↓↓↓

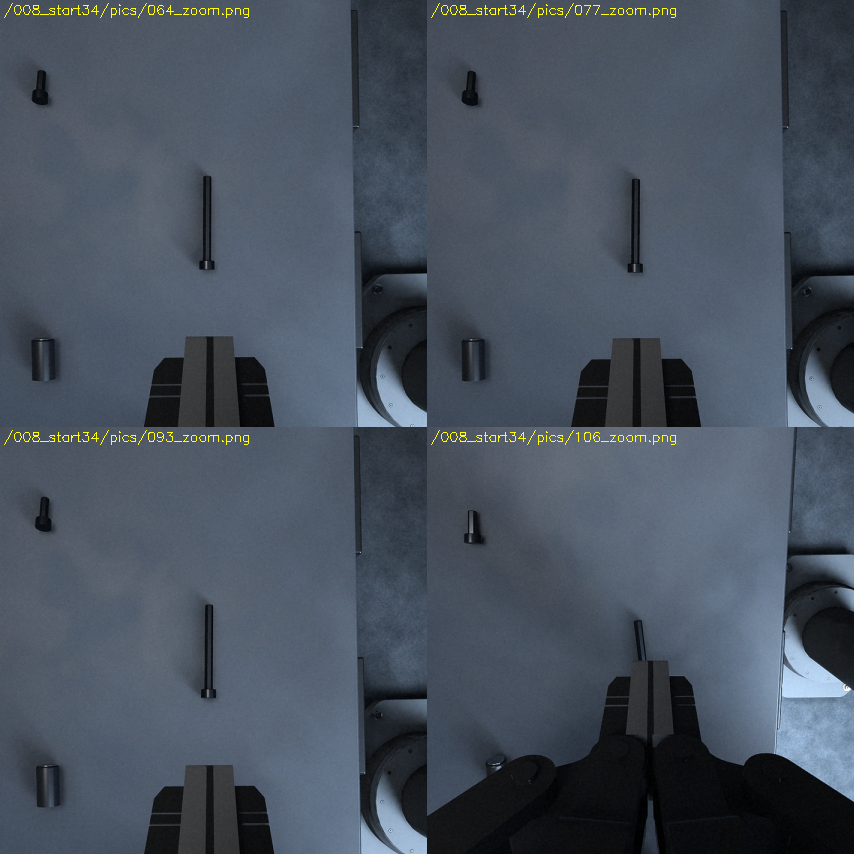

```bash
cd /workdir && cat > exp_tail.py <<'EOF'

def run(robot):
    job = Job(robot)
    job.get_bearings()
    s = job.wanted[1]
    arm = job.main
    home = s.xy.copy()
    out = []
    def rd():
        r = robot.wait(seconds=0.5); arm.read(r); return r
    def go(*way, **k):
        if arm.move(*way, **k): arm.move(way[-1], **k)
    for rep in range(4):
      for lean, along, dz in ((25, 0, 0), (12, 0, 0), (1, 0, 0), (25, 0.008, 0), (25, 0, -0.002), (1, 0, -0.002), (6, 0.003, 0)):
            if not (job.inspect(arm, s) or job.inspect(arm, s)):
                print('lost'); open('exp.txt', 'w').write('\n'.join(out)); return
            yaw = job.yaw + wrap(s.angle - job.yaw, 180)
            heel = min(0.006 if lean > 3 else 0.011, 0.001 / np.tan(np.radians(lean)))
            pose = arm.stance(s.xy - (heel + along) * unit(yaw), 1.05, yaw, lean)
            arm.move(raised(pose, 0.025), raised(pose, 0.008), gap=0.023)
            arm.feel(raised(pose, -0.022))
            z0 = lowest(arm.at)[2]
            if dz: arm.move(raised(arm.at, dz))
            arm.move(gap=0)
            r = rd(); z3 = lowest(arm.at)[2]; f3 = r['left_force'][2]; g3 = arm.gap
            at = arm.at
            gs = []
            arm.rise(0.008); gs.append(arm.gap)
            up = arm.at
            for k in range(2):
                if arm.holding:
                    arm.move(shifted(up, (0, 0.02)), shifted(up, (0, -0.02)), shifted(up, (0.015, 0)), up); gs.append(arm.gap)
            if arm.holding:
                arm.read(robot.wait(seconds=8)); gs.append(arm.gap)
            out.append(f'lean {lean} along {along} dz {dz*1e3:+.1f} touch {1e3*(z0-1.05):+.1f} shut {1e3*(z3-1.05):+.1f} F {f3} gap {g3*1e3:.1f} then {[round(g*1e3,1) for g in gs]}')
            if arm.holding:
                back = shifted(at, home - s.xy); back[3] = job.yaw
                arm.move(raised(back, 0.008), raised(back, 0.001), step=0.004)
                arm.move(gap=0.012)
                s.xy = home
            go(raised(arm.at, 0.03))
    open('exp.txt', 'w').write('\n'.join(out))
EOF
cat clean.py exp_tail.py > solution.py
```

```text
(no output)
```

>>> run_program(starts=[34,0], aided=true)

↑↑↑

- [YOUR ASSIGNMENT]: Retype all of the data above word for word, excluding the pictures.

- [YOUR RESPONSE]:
```bash
cd /workdir && cat > exp_tail.py <<'EOF'

def run(robot):
    job = Job(robot)
    job.get_bearings()
    s = job.wanted[1]
    arm = job.main
    home = s.xy.copy()
    out = []
    def rd():
        r = robot.wait(seconds=0.5); arm.read(r); return r
    def go(*way, **k):
        if arm.move(*way, **k): arm.move(way[-1], **k)
    for rep in range(4):
      for lean, along, dz in ((25, 0, 0), (12, 0, 0), (1, 0, 0), (25, 0.008, 0), (25, 0, -0.002), (1, 0, -0.002), (6, 0.003, 0)):
            if not (job.inspect(arm, s) or job.inspect(arm, s)):
                print('lost'); open('exp.txt', 'w').write('\n'.join(out)); return
            yaw = job.yaw + wrap(s.angle - job.yaw, 180)
            heel = min(0.006 if lean > 3 else 0.011, 0.001 / np.tan(np.radians(lean)))
            pose = arm.stance(s.xy - (heel + along) * unit(yaw), 1.05, yaw, lean)
            arm.move(raised(pose, 0.025), raised(pose, 0.008), gap=0.023)
            arm.feel(raised(pose, -0.022))
            z0 = lowest(arm.at)[2]
            if dz: arm.move(raised(arm.at, dz))
            arm.move(gap=0)
            r = rd(); z3 = lowest(arm.at)[2]; f3 = r['left_force'][2]; g3 = arm.gap
            at = arm.at
            gs = []
            arm.rise(0.008); gs.append(arm.gap)
            up = arm.at
            for k in range(2):
                if arm.holding:
                    arm.move(shifted(up, (0, 0.02)), shifted(up, (0, -0.02)), shifted(up, (0.015, 0)), up); gs.append(arm.gap)
            if arm.holding:
                arm.read(robot.wait(seconds=8)); gs.append(arm.gap)
            out.append(f'lean {lean} along {along} dz {dz*1e3:+.1f} touch {1e3*(z0-1.05):+.1f} shut {1e3*(z3-1.05):+.1f} F {f3} gap {g3*1e3:.1f} then {[round(g*1e3,1) for g in gs]}')
            if arm.holding:
                back = shifted(at, home - s.xy); back[3] = job.yaw
                arm.move(raised(back, 0.008), raised(back, 0.001), step=0.004)
                arm.move(gap=0.012)
                s.xy = home
            go(raised(arm.at, 0.03))
    open('exp.txt', 'w').write('\n'.join(out))
EOF
cat clean.py exp_tail.py > solution.py
```

```text
(no output)
```

>>> run_program(starts=[34,0], aided=true)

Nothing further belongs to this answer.